Sunday, August 24, 2003

karma catches the priest (and other tales)

Whether the strangulation of Father John Geoghan (the priest involved in a major pedophilia scandal in the Archdiocese of Boston) represents karmic justice will depend on the Buddhist you speak to. The more philosophically inclined will tell you that karma doesn't work that way, it's not mathematical; the more folkorically-minded might say otherwise.

I choose to side with the folklorics on this one, if only because the very sight of this priest, after reading article after article about what he had done to so many, filled me with disgust.

Harmful action begets harmful action.

The bastard had it coming.

A couple days ago, I posted about the Reverend Alvin O'Neal Jackson of National City Christian Church, Washington, DC. The good Reverend had been plagiarizing sermon material for over 18 months. It seemed like a scandal was brewing, and if you read the initial article, you saw that Rev. Jackson wasn't happy with the flak he was getting. But Jackson apparently did some soul-searching and decided to out-and-out apologize in public-- unreservedly and with no mincing of words. And whatever scandal might have been brewing seems to have evaporated.

I can't help but compare these two people. Obviously, Geoghan's crimes are far more reprehensible. But how repentant was he? One victim of Geoghan's predations recalled that the priest stared coldly at him the entire time he [the victim] was on the stand, testifying. This is the picture many have of Geoghan: cold, unrepentant, projecting the air of not deserving what was happening to him.

And I laugh. Here's a hilarious paragraph from the article about Geoghan's death:

Geoghan, whose case triggered the worldwide church sex abuse scandal, was being held in isolation as one of two dozen inmates at the maximum-security Souza-Baranowski Correctional Center - a new prison designed specifically to house inmates considered to be at risk of being harmed by other prisoners.

I feel this is more just than rewarding Geoghan with solitary confinement, guaranteed meals, and a bed.

Moving on...

Nothing new (yet) from IA and Marmot, but Brian at Cathartidae asks (has been asking) a pointed question about Bush's deceptiveness: This lefty wanted Clinton to step down during the Lewinsky scandal... when will we see conservatives who are principled enough to call Bush on his bullshit?

Satan's Anus links to an interesting article about how the Bush Administration may actually have been underplaying the Saddam-al Qaeda connection.

In other religious news, we have this little piece of hilarity: Bush is the enemy of Islam. Yeah, well, he's also the enemy of liberal Christians, so get in line, Hamas.

Damn. Almost sounds like liberal Christians are in bed with Hamas. Heh.

"If you don't legalize gay marriage I'll blow up this bus!" Yeah... that's how religious liberals act.

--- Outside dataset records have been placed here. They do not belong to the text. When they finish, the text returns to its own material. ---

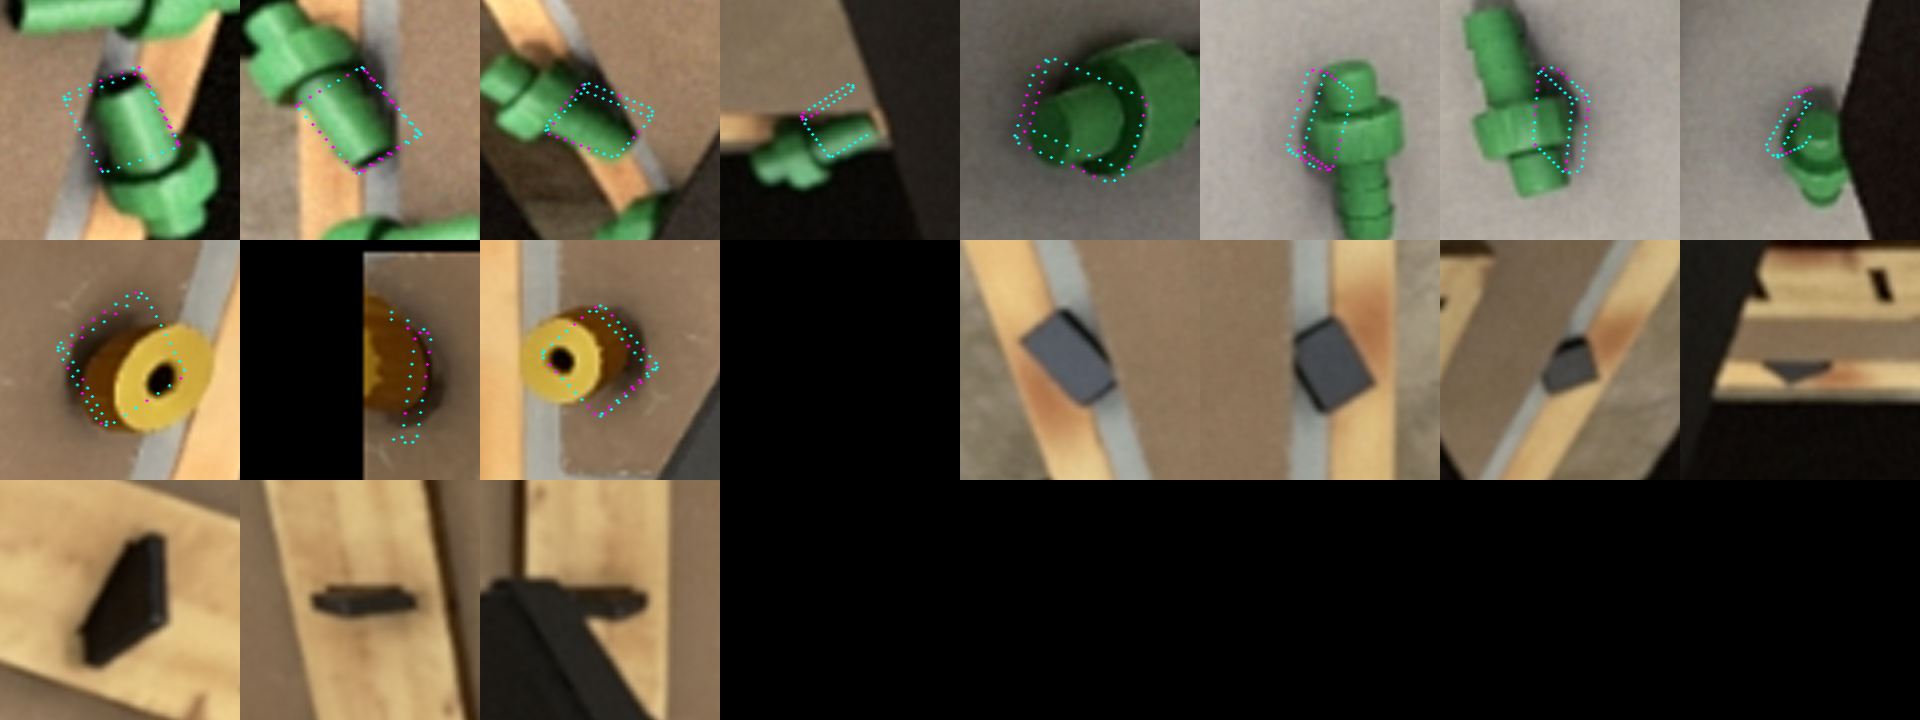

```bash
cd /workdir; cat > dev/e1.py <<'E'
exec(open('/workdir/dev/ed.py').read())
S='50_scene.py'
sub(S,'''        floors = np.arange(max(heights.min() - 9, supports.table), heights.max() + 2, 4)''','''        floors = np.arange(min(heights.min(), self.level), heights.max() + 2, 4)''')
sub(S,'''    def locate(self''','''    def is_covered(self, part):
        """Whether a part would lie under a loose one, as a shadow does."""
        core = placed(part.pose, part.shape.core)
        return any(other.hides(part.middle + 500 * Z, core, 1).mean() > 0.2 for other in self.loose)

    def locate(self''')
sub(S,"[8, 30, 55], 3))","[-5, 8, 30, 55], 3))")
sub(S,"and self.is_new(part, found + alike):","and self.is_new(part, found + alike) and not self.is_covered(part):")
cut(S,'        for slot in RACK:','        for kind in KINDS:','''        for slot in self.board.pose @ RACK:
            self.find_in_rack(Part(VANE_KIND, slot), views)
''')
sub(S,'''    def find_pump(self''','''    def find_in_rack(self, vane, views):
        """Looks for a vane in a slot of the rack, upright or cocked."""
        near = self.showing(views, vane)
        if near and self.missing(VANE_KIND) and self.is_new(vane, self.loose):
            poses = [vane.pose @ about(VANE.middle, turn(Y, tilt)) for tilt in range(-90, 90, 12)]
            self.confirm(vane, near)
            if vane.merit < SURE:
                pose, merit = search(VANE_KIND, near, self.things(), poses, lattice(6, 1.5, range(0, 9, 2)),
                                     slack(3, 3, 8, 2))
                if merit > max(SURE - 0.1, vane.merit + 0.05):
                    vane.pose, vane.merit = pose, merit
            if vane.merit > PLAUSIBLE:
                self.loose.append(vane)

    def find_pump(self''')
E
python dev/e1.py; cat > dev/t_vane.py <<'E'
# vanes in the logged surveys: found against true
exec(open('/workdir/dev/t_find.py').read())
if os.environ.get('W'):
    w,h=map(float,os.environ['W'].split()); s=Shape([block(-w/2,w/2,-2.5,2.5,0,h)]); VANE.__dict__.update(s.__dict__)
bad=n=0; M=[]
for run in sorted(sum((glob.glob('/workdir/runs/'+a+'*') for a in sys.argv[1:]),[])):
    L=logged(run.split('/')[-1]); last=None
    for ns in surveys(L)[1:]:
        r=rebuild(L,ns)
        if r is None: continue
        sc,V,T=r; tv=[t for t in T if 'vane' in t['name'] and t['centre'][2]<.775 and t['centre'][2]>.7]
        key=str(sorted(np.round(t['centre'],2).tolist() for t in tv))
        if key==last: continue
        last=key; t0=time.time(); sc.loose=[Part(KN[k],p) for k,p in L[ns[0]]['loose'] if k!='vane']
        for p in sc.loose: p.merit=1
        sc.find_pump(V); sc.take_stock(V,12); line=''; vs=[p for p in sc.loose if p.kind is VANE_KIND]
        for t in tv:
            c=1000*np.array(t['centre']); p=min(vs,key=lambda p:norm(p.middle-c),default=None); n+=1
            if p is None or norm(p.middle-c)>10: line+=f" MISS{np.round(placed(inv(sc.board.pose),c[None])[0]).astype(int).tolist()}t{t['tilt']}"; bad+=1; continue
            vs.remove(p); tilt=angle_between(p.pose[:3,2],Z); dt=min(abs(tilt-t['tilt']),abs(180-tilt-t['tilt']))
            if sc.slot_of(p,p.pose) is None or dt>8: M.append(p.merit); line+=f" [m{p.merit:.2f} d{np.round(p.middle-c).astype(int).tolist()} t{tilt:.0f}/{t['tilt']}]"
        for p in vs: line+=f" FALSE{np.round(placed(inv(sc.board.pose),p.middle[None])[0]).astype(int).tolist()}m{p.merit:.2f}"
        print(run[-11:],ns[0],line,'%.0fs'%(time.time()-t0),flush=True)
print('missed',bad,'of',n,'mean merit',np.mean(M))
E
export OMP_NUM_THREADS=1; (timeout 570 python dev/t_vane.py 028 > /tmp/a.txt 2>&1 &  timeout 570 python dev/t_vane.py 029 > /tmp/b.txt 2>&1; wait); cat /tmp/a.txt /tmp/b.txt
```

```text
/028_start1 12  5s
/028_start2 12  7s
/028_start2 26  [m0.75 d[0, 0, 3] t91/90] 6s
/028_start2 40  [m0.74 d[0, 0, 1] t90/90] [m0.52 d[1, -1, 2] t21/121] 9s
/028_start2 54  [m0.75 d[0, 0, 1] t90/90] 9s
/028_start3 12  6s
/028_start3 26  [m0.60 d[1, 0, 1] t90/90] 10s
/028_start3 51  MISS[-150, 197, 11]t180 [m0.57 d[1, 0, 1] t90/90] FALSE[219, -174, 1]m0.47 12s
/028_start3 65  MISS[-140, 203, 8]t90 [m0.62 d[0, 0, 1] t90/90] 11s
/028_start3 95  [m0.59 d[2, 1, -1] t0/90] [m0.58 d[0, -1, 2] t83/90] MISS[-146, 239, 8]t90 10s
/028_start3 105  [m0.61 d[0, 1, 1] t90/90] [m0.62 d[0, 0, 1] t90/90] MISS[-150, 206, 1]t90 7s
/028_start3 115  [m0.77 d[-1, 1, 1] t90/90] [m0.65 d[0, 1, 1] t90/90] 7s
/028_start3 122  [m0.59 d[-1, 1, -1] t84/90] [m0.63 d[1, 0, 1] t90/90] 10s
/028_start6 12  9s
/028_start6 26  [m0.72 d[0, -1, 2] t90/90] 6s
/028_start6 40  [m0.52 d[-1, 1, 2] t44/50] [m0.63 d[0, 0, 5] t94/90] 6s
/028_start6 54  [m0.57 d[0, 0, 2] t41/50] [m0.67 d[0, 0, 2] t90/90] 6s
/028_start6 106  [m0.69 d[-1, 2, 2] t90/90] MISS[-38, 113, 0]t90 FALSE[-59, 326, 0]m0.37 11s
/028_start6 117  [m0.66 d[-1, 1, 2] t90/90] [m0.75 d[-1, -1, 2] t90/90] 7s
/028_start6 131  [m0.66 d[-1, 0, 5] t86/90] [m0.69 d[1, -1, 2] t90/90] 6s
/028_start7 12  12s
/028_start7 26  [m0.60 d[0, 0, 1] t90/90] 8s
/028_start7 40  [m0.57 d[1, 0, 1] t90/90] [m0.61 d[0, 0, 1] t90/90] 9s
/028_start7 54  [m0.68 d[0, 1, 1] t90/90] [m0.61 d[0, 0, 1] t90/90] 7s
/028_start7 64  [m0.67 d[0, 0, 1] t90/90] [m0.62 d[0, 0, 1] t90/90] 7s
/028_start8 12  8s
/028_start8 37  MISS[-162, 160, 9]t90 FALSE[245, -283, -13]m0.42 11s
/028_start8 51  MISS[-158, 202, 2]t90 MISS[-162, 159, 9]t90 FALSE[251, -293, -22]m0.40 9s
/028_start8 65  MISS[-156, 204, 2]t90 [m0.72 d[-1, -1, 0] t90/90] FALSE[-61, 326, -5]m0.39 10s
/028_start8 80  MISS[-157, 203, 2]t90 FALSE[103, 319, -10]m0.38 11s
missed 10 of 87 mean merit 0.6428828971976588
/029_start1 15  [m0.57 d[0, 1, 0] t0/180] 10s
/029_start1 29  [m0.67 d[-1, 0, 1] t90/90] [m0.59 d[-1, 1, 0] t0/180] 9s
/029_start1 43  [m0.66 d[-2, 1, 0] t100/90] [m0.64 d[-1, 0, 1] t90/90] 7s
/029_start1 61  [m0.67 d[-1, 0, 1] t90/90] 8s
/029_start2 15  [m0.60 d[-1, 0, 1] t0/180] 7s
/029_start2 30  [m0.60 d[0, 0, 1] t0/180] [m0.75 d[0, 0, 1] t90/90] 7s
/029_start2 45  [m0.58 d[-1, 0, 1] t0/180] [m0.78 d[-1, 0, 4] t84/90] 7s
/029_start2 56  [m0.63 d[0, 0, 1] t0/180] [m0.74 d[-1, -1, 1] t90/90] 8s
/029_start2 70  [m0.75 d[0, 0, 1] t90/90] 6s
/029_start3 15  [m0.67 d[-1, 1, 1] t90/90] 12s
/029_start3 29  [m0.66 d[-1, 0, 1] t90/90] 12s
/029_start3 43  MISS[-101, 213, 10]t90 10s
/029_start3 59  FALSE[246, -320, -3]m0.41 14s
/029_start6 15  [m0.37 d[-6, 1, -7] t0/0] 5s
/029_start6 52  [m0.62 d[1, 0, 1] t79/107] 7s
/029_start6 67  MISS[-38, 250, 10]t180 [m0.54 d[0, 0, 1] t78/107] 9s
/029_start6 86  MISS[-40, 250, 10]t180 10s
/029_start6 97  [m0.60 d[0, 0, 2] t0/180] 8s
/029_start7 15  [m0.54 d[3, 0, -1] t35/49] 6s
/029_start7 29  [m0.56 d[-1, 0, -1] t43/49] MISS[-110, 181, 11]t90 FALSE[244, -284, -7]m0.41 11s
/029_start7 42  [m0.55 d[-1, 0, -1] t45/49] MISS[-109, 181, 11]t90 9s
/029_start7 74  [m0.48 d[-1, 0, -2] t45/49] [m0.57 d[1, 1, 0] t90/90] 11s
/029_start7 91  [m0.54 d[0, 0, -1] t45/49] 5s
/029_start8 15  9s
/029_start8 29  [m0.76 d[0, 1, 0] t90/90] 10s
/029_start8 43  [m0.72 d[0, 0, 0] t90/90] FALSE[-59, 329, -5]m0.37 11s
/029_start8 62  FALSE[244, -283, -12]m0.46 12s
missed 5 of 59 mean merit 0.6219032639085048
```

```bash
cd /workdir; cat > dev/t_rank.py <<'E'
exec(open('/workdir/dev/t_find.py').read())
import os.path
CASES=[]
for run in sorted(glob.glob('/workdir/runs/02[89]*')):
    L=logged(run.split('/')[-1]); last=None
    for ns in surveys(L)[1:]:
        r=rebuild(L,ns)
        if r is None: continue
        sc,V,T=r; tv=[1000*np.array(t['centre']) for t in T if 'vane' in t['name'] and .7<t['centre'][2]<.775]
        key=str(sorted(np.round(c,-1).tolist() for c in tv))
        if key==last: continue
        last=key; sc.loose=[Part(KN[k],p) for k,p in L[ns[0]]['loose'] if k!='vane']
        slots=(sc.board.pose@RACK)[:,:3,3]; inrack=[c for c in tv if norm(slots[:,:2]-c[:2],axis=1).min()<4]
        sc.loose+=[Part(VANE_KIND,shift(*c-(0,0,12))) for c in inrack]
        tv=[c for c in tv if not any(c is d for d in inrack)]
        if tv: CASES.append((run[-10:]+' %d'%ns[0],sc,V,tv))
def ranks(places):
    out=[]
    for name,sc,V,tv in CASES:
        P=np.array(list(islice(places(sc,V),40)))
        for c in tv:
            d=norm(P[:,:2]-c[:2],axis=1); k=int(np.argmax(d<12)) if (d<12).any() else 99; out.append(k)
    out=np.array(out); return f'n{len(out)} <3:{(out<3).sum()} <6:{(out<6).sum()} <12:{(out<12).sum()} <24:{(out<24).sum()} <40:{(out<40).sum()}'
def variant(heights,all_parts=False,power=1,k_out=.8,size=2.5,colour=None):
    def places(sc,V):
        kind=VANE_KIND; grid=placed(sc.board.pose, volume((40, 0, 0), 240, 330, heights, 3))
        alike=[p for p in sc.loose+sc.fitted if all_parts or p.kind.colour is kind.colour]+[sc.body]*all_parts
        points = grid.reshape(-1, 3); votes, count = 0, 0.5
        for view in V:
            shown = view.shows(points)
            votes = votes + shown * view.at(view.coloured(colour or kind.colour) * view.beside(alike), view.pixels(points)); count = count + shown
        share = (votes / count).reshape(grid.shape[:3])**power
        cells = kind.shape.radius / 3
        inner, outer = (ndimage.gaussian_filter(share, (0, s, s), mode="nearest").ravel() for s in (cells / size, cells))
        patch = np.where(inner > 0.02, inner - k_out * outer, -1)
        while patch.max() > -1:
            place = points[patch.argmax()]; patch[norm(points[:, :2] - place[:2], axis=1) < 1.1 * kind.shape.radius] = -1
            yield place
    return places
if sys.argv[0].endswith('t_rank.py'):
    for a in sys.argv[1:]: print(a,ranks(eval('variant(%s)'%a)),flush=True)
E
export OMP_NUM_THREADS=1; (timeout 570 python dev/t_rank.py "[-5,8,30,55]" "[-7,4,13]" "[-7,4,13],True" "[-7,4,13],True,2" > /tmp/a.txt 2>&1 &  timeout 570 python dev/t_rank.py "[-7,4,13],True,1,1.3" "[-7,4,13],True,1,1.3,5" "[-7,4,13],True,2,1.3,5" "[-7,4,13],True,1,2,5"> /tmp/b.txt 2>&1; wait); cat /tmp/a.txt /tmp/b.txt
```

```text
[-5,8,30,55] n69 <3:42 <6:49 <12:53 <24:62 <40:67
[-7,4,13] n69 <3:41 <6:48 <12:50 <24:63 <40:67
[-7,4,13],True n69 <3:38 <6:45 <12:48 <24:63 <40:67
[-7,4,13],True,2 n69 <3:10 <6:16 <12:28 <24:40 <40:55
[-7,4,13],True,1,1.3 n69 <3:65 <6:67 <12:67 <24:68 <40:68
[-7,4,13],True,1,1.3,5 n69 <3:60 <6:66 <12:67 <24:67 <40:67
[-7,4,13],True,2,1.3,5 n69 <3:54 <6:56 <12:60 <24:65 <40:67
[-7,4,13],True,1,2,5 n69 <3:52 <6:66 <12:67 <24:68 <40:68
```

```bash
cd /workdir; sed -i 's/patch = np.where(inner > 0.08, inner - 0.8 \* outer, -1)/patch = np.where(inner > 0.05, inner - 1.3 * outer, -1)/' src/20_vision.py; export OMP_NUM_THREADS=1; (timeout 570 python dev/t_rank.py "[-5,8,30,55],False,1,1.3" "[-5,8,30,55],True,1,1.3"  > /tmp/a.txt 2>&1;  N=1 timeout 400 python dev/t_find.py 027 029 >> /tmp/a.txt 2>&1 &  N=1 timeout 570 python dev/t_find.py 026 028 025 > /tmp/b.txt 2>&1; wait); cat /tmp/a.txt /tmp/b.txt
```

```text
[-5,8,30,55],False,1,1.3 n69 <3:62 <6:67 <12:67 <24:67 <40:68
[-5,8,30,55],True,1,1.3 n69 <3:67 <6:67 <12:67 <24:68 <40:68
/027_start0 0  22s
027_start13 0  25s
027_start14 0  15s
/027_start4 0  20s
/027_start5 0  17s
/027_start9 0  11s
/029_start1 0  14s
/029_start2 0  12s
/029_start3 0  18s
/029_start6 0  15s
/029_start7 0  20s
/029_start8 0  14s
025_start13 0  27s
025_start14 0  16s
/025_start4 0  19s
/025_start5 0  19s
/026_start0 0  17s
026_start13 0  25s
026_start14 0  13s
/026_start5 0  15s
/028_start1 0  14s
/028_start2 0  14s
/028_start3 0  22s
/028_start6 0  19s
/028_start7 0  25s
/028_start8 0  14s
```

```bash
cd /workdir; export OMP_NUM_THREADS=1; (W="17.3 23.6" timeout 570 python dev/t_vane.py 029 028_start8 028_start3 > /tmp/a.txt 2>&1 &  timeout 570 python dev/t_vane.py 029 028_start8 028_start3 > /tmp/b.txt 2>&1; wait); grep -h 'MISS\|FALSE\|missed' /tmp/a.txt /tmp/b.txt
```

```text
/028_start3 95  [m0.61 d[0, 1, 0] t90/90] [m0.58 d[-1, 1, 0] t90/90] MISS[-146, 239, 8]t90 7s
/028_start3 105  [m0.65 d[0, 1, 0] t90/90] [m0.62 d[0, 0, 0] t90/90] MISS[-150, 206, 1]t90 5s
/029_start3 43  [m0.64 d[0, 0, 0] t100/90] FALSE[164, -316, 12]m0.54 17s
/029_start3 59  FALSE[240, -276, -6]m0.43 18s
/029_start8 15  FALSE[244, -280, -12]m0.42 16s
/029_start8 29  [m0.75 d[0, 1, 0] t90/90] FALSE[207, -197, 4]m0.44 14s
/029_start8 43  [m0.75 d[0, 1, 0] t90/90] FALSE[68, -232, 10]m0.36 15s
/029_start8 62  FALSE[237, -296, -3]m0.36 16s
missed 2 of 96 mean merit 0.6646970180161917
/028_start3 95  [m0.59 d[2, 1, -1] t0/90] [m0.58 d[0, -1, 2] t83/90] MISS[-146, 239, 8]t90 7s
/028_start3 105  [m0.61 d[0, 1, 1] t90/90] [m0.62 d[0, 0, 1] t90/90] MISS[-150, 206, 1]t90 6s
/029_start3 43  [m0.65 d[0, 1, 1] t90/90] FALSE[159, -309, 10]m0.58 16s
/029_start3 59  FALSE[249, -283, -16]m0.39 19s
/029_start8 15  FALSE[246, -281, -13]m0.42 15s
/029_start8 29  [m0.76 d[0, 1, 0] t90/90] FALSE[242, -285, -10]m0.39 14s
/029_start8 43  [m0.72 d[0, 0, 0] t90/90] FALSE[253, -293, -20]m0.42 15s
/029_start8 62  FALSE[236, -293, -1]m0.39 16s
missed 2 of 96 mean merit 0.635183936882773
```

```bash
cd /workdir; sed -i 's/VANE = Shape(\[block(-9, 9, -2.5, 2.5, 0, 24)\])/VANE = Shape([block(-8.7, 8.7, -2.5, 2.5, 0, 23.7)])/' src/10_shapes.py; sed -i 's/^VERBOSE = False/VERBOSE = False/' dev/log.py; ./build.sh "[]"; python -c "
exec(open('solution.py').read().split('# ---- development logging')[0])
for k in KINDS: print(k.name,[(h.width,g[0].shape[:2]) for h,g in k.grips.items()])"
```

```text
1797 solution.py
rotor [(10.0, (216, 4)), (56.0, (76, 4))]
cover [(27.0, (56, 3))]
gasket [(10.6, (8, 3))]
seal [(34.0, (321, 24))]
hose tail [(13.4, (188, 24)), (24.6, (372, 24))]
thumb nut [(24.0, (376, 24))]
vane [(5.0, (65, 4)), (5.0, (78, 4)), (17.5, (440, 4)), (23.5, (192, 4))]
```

ArnoldWatch: Bill Simon, one of Arnold's Republican competitors, can no longer make this a race issue. Har har.

Your tired, your poor, your biometrically scanned...

Frank J at IMAO links to the Rottweiler re: something that might actually serve as an indirect response to the Vulture.

Glenn disses Anna Kournikova... AND I AGREE.

Merde in France kicks De Villepin's ass for the French government's support of Hamas.

Brainy Smurf asks some probing questions about Bush policy and where we think we're going.

DUdu engages in some paranoid speculation.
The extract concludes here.